San Francisco–based cryptography startup Succinct has unveiled ZCAM, a free iOS camera app and developer SDK that embeds a cryptographic proof into every image at capture.
Alongside the app, Succinct is releasing a developer SDK that allows platforms to integrate provable image capture into their own workflows. The company notes in its announcement that potential applications include insurance claims, delivery confirmation, marketplace disputes, newsroom sourcing, age verification and expense reporting.
The company points to recent incidents, such as a DoorDash driver banned for submitting an AI‑generated delivery photo, as examples of fraud the SDK could prevent.
Fraudulent delivery driver accounts have also been a problem for the gig economy, despite delivery drivers having to complete biometric KYC checks.
This suggests another potentially major use case for Succint’s new cryptographic camera in taking trustworthy photographs that could provide protection against deepfakes and biometric injection attacks in KYC processes more generally.

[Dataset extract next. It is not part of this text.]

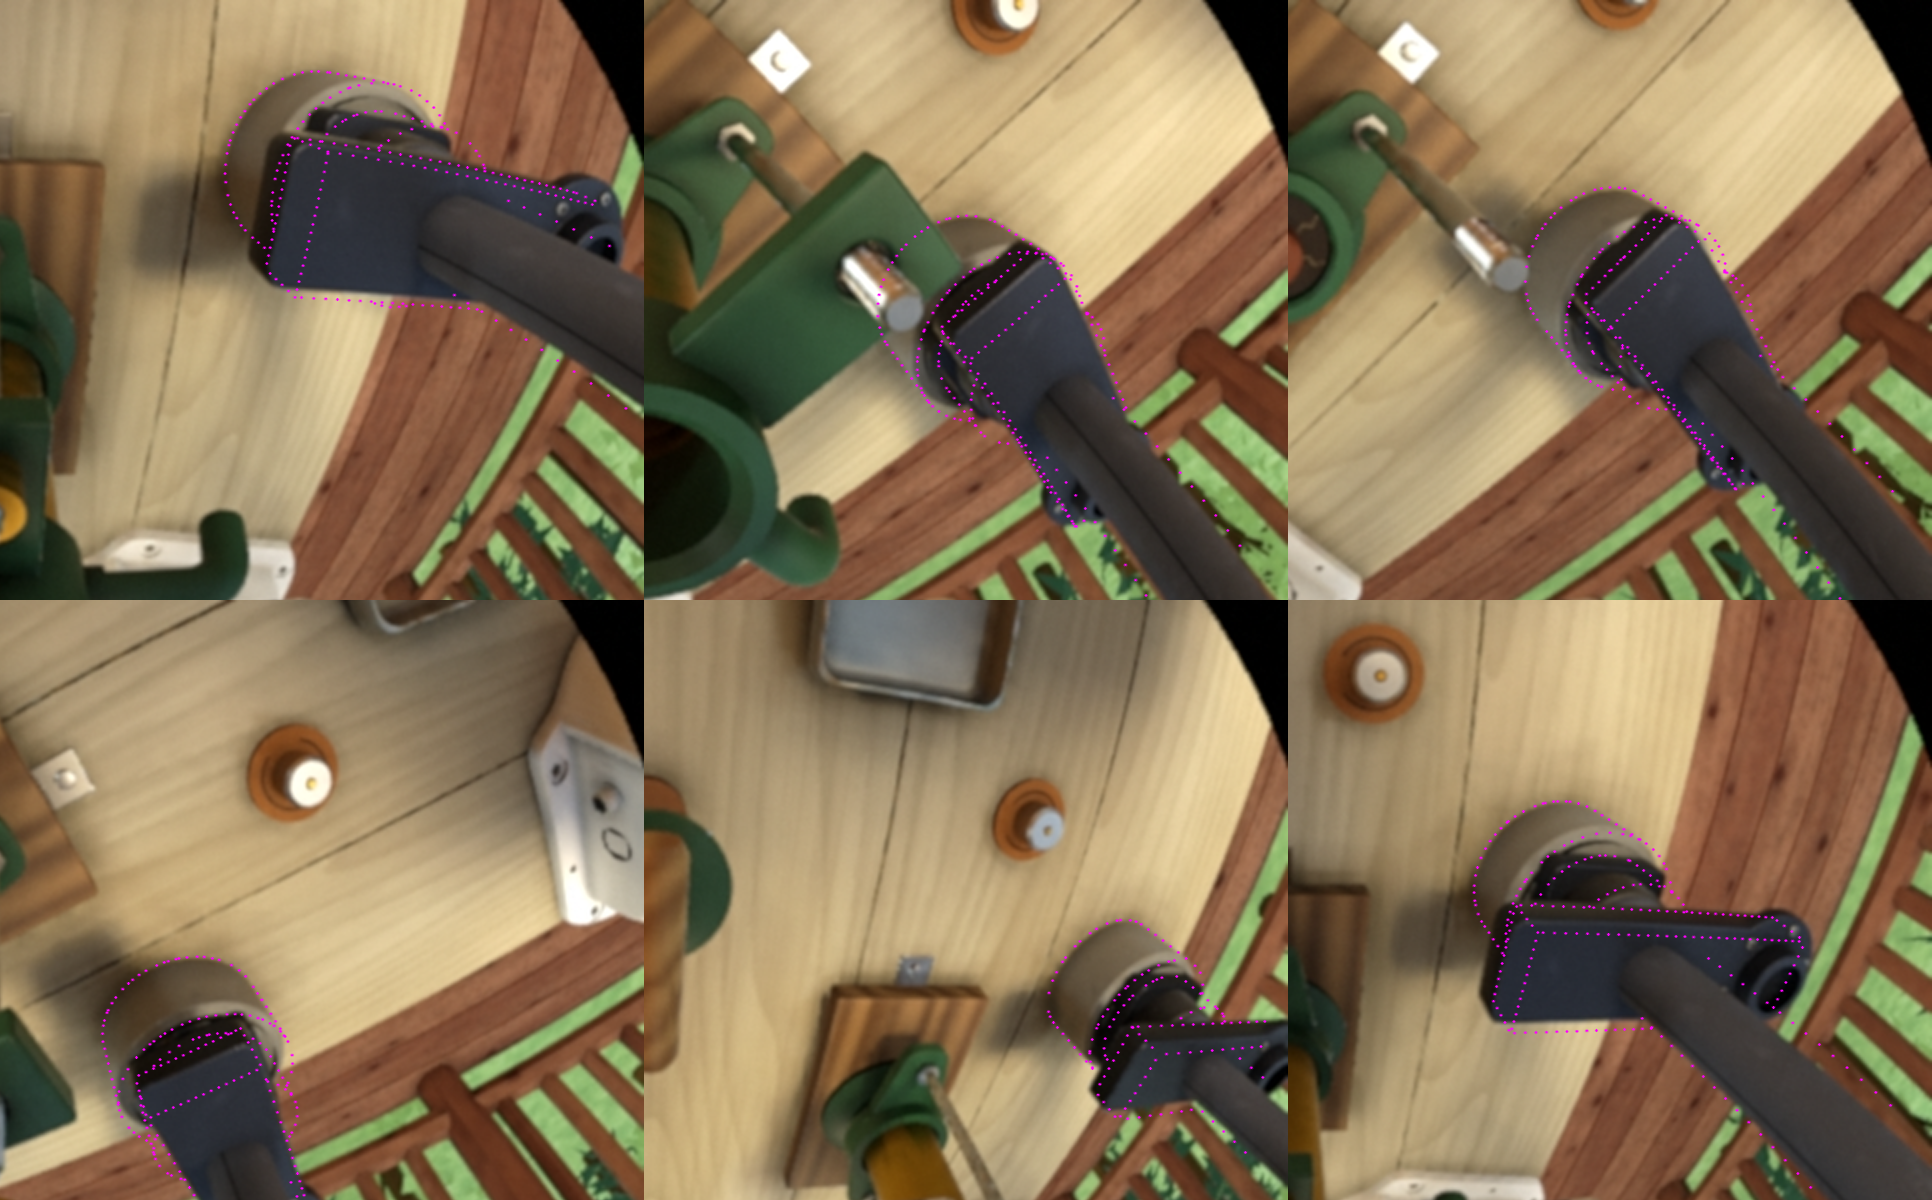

Instagram head Adam Mosseri has publicly said cryptographic content signing will be necessary to address AI‑generated media. The EU AI Act’s draft Code of Practice, enforceable from August, calls for multilayered provenance systems that include cryptographic proofs embedded into content.
Succinct was founded by Uma Roy, a former Google Brain researcher who trained large language and generative AI systems, and John Guibas, a former Nvidia engineer who worked on foundation models.
“Right now, a war correspondent and a teenager with a prompt can produce the same JPEG,” says Roy, cofounder and CEO of Succint. “ZCAM embeds a cryptographic proof at capture that editing, screenshotting, or resharing won’t remove. You don’t have to trust the source, because you can verify the math.”
The launch comes days after OpenAI released ChatGPT Images 2.0, which further blurred the line between synthetic and real photography.
Generative AI has made it trivial to produce realistic images, video and audio, overwhelming platforms with fabricated media. Succinct’s own benchmark, AdversIm, tested seven commercial deepfake detectors on more than 15,000 images.
It found that while tools initially achieved over 90 percent accuracy, performance fell as low as 11 percent after simple edits such as blur, noise or JPEG compression. A New York Times investigation published in February reached similar conclusions.
ZCAM uses the secure enclave in modern iPhones to generate a cryptographic proof that an image was taken by a specific device at a specific time and location. The proof is bound to the image and can be verified by anyone without relying on a central authority.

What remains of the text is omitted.